PCオーディオを作る -顛末記その1-


パソコンに繋いでいるスピーカーは、FOSTEXのPM0.3だ。数年前に買って以来いい音を聴かせている。ディスプレイの脇で邪魔にもならず、正直何の不満もなかった。

それが、なぜPCオーディオなのか。

きっかけは、やはり春先に出会った300B真空管シングルアンプだっただろう。澄んでいて、それでいてふくらみと艶のある音で、何時間でも聴いていたいと思わせるのだ。
そんなわけで、物置部屋に机を持ち込んだだけの遊び部屋でも、家人に気兼ねなくいい音を響かせたい。そんな思いがフツフツと沸いてきたのである。
そうとなると話は早い。300Bシングルを組み立てる前に読んだ『真空管アンプの素』の著者、木村哲氏(ぺるけ氏)が膨大な情報を惜しげもなく公開(『情熱の真空管アンプ』)しているアンプを作ってみよう。ズブの素人だから、選んだのは基本の6N6P全段差動プッシュプル・ミニワッター。名前のとおり出力が1Wにも満たないアンプだが、音にうるさい真空管アンプ愛好家の間でもすこぶる評判がいいようだ。プッシュプルの音というのを一度聴いてみたかったこともある。

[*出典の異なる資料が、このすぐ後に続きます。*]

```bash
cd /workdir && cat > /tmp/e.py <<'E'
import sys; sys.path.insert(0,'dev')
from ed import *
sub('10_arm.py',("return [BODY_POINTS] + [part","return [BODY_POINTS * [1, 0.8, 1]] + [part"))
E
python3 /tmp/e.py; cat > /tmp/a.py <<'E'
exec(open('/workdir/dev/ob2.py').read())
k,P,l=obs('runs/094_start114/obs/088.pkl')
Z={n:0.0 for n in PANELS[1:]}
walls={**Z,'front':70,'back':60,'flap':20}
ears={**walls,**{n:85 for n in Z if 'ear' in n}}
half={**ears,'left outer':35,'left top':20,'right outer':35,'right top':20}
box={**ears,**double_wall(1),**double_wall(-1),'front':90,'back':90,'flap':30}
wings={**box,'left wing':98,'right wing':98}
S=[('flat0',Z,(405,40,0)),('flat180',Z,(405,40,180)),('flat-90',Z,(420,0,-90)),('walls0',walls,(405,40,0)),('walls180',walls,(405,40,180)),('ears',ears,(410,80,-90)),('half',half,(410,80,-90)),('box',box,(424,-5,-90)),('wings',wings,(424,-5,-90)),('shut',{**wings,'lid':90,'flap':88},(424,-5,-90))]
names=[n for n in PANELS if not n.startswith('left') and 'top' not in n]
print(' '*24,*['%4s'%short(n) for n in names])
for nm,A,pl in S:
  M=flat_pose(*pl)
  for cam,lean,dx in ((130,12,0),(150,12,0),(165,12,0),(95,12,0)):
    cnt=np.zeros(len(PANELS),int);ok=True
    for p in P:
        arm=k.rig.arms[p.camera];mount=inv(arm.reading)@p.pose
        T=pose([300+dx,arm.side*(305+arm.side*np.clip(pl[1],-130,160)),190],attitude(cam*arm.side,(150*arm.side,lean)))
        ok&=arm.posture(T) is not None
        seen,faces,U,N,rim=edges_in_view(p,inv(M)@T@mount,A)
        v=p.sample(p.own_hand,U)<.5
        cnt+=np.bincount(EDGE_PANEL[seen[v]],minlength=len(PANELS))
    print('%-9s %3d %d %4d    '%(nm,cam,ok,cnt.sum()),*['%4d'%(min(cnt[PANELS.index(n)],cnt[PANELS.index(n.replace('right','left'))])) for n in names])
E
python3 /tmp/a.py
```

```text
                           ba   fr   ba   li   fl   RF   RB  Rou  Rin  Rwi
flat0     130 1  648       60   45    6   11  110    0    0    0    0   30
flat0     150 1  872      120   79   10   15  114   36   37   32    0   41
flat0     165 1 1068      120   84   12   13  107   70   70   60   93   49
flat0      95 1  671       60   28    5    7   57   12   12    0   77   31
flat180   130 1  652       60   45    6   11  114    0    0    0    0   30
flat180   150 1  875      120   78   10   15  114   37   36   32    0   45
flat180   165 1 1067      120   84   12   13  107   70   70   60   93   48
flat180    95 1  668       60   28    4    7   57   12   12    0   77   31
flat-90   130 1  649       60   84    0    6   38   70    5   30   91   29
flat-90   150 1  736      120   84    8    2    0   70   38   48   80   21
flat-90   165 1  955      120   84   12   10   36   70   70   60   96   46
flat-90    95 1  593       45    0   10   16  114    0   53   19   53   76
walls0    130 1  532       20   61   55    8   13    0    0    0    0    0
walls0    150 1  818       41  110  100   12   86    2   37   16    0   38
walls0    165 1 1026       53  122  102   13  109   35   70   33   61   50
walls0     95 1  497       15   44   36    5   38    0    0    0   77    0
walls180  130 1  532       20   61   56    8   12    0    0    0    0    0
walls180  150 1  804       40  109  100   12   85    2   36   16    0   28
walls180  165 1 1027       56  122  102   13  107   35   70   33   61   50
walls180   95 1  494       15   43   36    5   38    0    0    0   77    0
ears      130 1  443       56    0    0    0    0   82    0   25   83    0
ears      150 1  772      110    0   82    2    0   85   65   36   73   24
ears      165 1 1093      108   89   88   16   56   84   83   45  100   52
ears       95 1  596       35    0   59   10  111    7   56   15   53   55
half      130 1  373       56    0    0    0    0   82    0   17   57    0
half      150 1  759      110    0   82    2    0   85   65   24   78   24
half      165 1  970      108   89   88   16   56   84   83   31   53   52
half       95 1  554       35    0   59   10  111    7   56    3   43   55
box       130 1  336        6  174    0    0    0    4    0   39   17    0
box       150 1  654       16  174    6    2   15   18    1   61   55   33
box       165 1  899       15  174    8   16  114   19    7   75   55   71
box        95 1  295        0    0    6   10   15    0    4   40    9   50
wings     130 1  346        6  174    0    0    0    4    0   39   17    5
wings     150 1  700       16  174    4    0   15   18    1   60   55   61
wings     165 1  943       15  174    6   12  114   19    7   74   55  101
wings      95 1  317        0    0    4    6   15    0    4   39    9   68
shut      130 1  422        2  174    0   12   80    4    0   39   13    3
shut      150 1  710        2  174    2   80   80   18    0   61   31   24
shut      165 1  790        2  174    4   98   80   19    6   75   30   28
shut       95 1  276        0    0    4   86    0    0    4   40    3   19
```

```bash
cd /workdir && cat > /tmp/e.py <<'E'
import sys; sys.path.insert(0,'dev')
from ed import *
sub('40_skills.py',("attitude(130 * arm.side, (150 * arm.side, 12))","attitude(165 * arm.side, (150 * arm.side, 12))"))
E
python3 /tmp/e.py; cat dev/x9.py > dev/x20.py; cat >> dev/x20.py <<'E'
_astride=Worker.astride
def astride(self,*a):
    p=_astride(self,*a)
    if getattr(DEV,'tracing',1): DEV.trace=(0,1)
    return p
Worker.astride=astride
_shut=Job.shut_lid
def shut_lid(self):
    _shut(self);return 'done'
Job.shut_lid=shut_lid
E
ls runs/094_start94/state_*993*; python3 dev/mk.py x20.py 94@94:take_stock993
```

ベテラン自作派諸氏にとっては気に入ったパーツを求めての秋葉原歩きもこたえられない愉しみなのだろうが、初心者にはチト荷が重い。まして、地方在住の身には秋葉原は遠い存在だ。
そんな悩みに応えて、ぺるけ氏は部品の頒布も行っていらっしゃる。

手ダレの自作派をもってなる諸兄は、ぺるけ氏の設計を基にさまざまなカスタマイズを行っていて、それぞれの個性とおおげさにいえば哲学とでもいったようなものさえ感じられるほどであるが、悲しいかな、付け焼刃の知識と技術しか持ちあわせない僕としては、ただひたすらぺるけ氏の設計を模するしかない。というより、それで精一杯なのだ。

なんとか胸突き八丁を越えたが、ひとつひとつの部品を平ラグにハンダ付けしていくあたりが一番楽しい時間だ。

なんとか胸突き八丁を越えたが、一つ一つの部品を平ラグにハンダ付けしていくあたりが一番楽しい時間だ。

抵抗器のコードを読み違えてハンダすること1回、平ラグのハンダ手順を前後すること数回、なんとかカタチをなすまでにこぎつけた。

300Bシングルに比べるとかわいいトランス

300Bシングルに比べるとなんともかわいいトランスだが、実力はあなどれないのだという。

急がず、あわてず、気のむくままに取り組むこと半月あまり、完成だ。もちろんうれしいが、チョットさびしくもある。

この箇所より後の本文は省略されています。